But by far, its main targets are Palestinians, particularly activists involved with
the global Boycott, Divestment, and Sanctions or BDS movement that works to
peacefully pressure Israel — similarly to South Africa in the 1980s — to obey
international law and respect Palestinians’ human rights. As the Intercept
reported in 2018, “While Canary Mission promotes itself as a group working
against anti-Semitism, the blacklist’s effective goal is to clamp down on
growing support for Palestine in the United States by intimidating and
tarnishing Palestinian rights advocates with the brush of bigotry.”
While
the FBI told the Intercept that it “only investigates activity which may
constitute a federal crime or pose a threat to national security,” this didn’t
match up with its actions. “If the FBI was concerned about criminal activity
among the student activists, its agents made no indication of that in the
interviews,” the Intercept reported. “They did, however, ask questions that
echoed far-right propaganda about unproven links between pro-Palestine activist
groups and militant groups.”
The
list itself has had a chilling effect on First Amendment rights, another
Intercept story reported. “A survey of over 60 people profiled on Canary
Mission, conducted by the group Against Canary Mission,
found that 43 percent of respondents said they toned down their activism
because of the blacklist, while 42 percent said they suffered acute anxiety
from being placed on the website.” Some have even received death threats.
“For
many otherwise unknown activists, a Canary Mission profile is their most
visible online presence,” Project Censored reported, “‘It’s the first thing
that comes up when you Google my name, the claim that I’m a terrorist supporter
and an extremist,’ one former activist on Palestinian issues told the
Intercept.”
“Beyond
Canary Mission,” Projected Censored noted, “a variety of pro-Israel
organizations that seek to suppress pro-Palestinian activism have pursued
litigation against chapters of Students for Justice in Palestine,” as reported
in The Nation by Lexi McMenamin.

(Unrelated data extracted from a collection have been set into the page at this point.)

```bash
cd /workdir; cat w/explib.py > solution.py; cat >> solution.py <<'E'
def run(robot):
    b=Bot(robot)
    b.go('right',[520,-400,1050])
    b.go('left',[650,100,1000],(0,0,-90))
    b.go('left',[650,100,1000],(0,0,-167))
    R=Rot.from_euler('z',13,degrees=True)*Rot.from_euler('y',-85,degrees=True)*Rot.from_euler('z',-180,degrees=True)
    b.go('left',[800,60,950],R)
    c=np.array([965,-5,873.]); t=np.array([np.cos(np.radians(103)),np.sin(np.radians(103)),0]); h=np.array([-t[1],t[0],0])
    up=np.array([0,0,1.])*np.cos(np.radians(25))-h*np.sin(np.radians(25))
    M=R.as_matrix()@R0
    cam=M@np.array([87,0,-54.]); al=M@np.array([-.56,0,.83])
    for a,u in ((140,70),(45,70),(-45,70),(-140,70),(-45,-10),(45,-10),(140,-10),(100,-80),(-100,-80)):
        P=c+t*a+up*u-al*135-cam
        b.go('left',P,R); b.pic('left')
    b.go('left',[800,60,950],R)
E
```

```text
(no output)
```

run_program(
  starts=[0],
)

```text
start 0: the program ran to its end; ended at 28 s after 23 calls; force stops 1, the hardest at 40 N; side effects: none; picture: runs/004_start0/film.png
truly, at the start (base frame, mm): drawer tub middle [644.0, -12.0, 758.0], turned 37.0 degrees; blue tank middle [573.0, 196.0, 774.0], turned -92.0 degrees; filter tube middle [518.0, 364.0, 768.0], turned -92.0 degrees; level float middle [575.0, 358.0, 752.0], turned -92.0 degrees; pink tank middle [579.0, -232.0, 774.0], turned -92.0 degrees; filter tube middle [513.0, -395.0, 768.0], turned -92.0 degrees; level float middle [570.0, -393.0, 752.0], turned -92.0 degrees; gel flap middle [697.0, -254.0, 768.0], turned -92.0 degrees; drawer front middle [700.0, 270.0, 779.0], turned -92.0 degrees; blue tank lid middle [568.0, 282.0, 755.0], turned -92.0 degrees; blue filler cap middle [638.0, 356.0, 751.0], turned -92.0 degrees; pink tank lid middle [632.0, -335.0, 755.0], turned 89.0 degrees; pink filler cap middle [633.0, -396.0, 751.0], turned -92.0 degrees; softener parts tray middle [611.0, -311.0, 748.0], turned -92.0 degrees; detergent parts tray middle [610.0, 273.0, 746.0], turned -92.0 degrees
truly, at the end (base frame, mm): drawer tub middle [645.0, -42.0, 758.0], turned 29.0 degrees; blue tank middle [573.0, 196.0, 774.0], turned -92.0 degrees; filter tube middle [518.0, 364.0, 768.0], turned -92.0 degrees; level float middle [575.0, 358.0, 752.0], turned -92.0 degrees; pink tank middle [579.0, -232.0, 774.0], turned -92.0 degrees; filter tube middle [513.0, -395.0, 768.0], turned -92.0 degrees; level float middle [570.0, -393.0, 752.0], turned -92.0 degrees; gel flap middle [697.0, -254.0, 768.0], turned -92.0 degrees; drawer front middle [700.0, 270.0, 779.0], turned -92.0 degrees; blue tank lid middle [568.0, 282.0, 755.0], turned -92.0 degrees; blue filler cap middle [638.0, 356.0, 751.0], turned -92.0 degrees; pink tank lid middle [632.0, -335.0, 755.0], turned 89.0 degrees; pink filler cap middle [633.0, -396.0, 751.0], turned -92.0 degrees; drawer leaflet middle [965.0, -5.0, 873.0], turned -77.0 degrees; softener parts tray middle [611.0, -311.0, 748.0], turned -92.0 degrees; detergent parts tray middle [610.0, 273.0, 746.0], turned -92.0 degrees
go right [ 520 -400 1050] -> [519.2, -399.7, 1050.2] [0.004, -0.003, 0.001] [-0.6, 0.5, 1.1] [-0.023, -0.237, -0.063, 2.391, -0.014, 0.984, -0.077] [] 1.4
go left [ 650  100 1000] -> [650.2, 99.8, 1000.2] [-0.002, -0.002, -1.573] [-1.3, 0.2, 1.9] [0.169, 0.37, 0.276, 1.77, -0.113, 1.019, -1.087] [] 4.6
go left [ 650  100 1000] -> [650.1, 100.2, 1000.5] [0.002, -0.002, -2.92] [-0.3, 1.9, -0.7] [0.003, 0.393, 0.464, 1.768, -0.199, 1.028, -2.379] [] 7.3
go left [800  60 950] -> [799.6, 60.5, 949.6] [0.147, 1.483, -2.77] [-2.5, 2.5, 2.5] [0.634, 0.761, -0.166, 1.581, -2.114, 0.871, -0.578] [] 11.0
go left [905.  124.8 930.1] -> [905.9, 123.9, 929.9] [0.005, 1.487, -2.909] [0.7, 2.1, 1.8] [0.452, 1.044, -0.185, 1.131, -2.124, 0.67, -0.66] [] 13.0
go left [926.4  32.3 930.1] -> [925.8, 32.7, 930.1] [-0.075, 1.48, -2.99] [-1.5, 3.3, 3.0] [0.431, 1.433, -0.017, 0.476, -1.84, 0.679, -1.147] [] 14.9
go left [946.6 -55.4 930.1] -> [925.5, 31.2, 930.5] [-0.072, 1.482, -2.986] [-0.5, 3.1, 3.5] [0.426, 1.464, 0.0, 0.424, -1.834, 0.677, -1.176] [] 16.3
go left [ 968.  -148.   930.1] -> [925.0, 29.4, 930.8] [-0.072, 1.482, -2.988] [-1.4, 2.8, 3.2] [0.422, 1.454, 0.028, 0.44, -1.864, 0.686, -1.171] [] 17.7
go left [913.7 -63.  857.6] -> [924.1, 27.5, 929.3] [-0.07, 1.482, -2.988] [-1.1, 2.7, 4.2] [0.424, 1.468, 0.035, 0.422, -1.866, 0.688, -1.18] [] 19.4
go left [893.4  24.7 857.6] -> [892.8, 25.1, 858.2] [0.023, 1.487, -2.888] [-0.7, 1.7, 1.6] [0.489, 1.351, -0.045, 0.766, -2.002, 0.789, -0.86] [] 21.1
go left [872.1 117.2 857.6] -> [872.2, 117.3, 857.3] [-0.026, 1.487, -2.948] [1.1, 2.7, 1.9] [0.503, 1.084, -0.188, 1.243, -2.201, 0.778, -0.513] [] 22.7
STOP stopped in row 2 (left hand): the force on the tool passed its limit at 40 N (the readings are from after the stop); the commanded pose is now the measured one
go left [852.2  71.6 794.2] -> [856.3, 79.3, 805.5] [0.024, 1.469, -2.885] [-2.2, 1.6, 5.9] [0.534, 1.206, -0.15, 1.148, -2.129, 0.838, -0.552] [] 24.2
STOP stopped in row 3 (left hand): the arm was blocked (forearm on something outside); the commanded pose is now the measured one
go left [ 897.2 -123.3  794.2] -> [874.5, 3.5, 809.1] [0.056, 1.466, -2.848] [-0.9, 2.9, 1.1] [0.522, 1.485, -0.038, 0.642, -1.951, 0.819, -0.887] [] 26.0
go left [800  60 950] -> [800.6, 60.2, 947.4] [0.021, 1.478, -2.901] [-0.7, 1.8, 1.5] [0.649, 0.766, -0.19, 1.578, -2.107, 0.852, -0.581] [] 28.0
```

A highlighted example at UCLA demanded the release
of the names of speakers at a national conference, whose identities had been
protected “in order to prevent them from being put on no-fly lists, potentially
denied entry to other countries, or contacted by the FBI over their organizing
work.” In March 2021 a California judge
rejected that demand, noting that disclosure of their names “would violate
their rights to freedom of association, anonymous speech, and privacy.”
Project
Censored also cited a May 2021 federal court ruling that the state of Georgia
cannot compel groups or individuals who contract with public entities to
disavow support for the BDS movement against Israel, finding that the state’s
law “places an unconstitutional incidental burden on speech.” Georgia is one of 35 states with similar
anti-BDS laws or executive orders.
“Heightened
violence in Israel/Palestine in May 2021 has focused attention on powerful
pro-Israel media biases in US news coverage, but Canary Mission and legal efforts
to suppress pro-Palestinian activism have nonetheless received minimal
corporate news coverage,” Project Censored summarized, citing a handful of
exceptions, a New York Times and a Washington Post opinion, plus two New York Times articles “dating back to
2018, [that] made passing mention of Canary Mission, as a ‘shadowy
organization,’” But, Project Censored concluded, “Aside from this coverage,
major establishment news outlets have provided no substantive reports on the
role played by Canary Mission and other pro-Israel organizations in stifling
the First Amendment rights of pro-Palestinian activists.”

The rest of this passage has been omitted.